In 1957, Charlie and Edie Milpuddie and their two children strayed into a bomb crater before a decontamination team found them. The father and son registered as radioactive. The mother and daughter were not checked. They were simply showered in the team’s caravan, put in a jeep and driven 200km away. The Australian Minister of Supply ordered their hunting dogs shot, as they had not been decontaminated. Edie Milpuddie was pregnant. At Yalata, she gave birth to a dead child. Her next child was born four years later, and died aged two, of a brain tumour. No follow up medical checks were performed on the family until 1985, 24 years later. By that time, Charlie Milpuddie was dead.
Facing mounting evidence of harm to servicemen and Aborigines, as well as long-term contamination of wide areas, the Australian Labor government established a limited Royal Commission in 1985, but even its recommendations for decontamination of test sites and some compensation for radioactivity victims were largely ignored by successive Australian and British governments.
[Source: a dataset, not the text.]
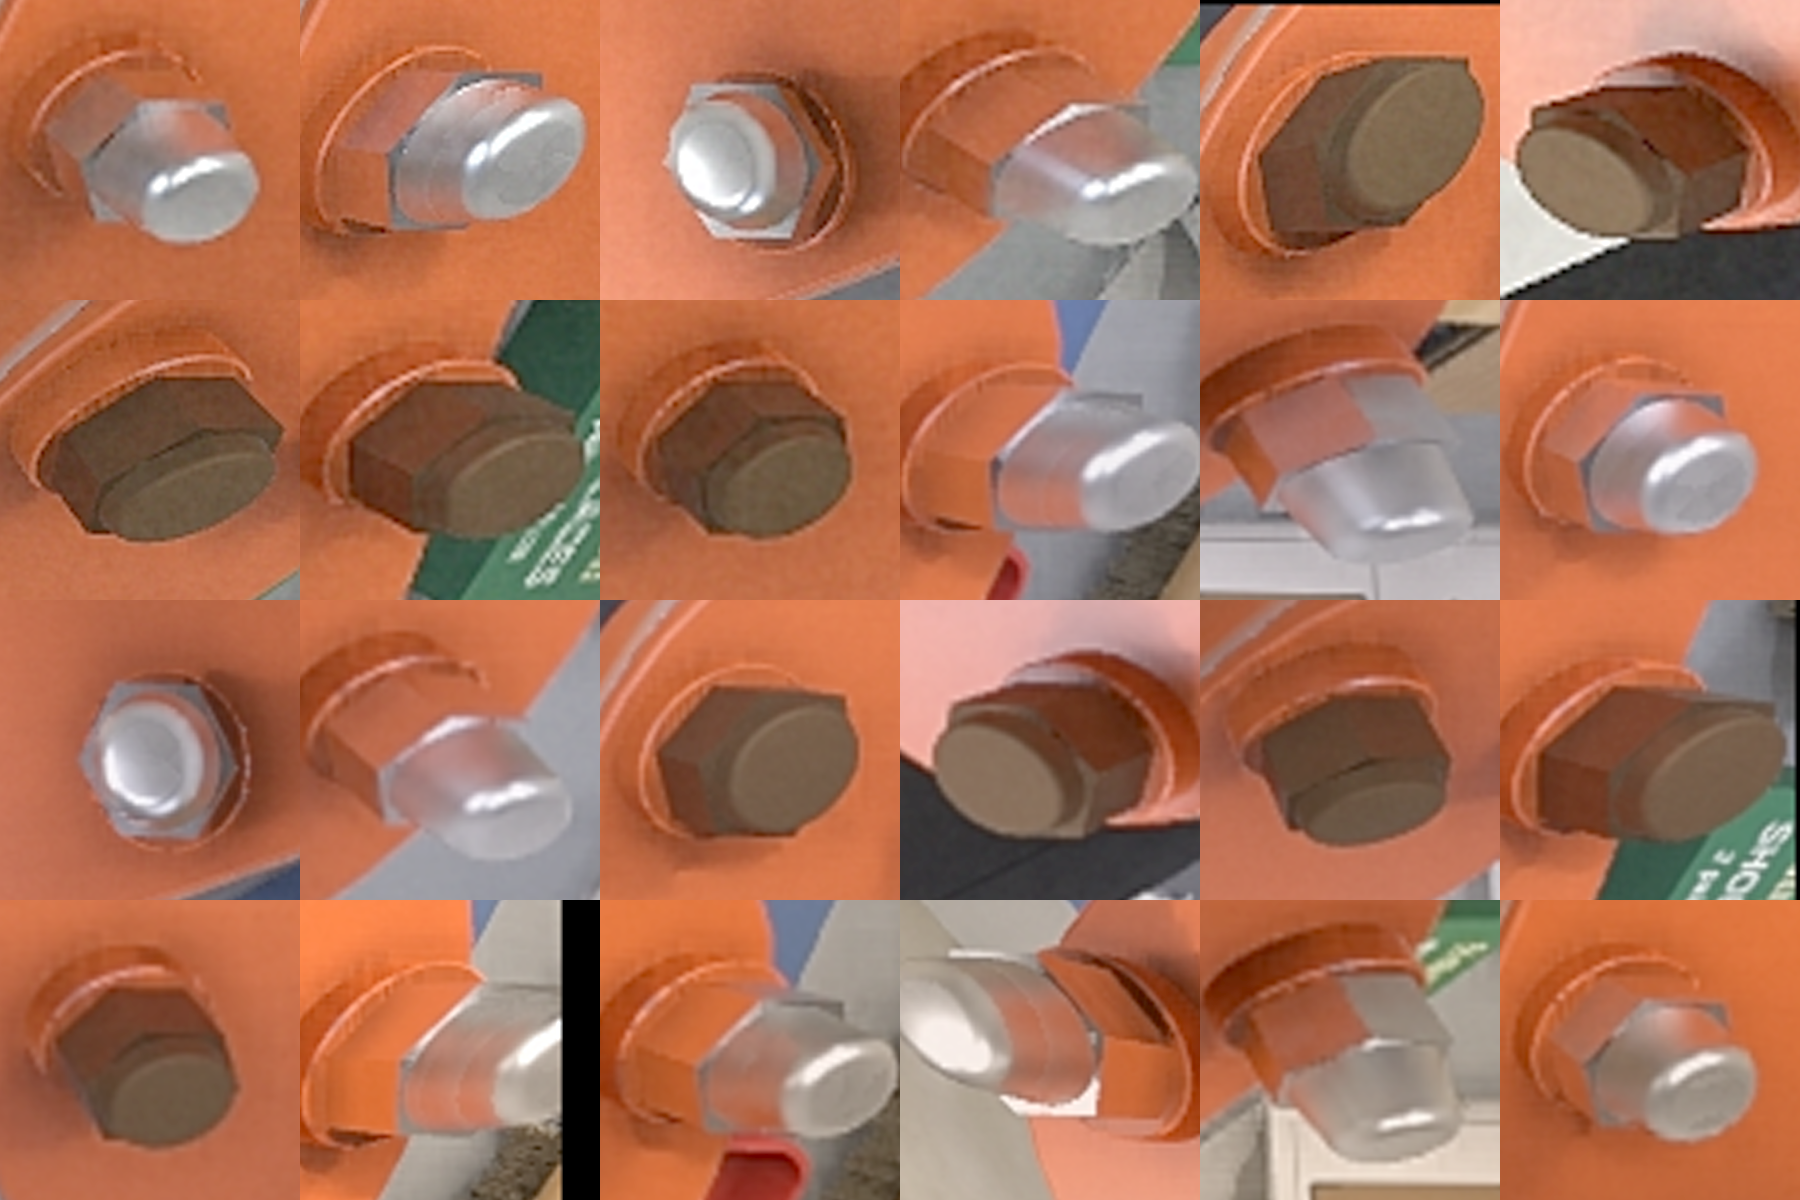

An infamous 1956 letter by Alan Butement, an original member of the Australian Atomic Weapons Tests Safety Committee, summed up the government policy toward the victims, Aboriginal and non-Aboriginal alike. Denouncing an Australian native patrol officer for raising concerns about the exposure of Aboriginal people to radioactivity, Butement accused him of “a lamentable lack of balance” in “apparently placing the affairs of a handful of natives above those of the British Commonwealth of Nations”.
The Cold War race for nuclear supremacy may have ended, but this outlook—insisting that the strategic military interests of Britain and the Western powers must be protected at all costs—continues in the official cover-up of what took place at Maralinga.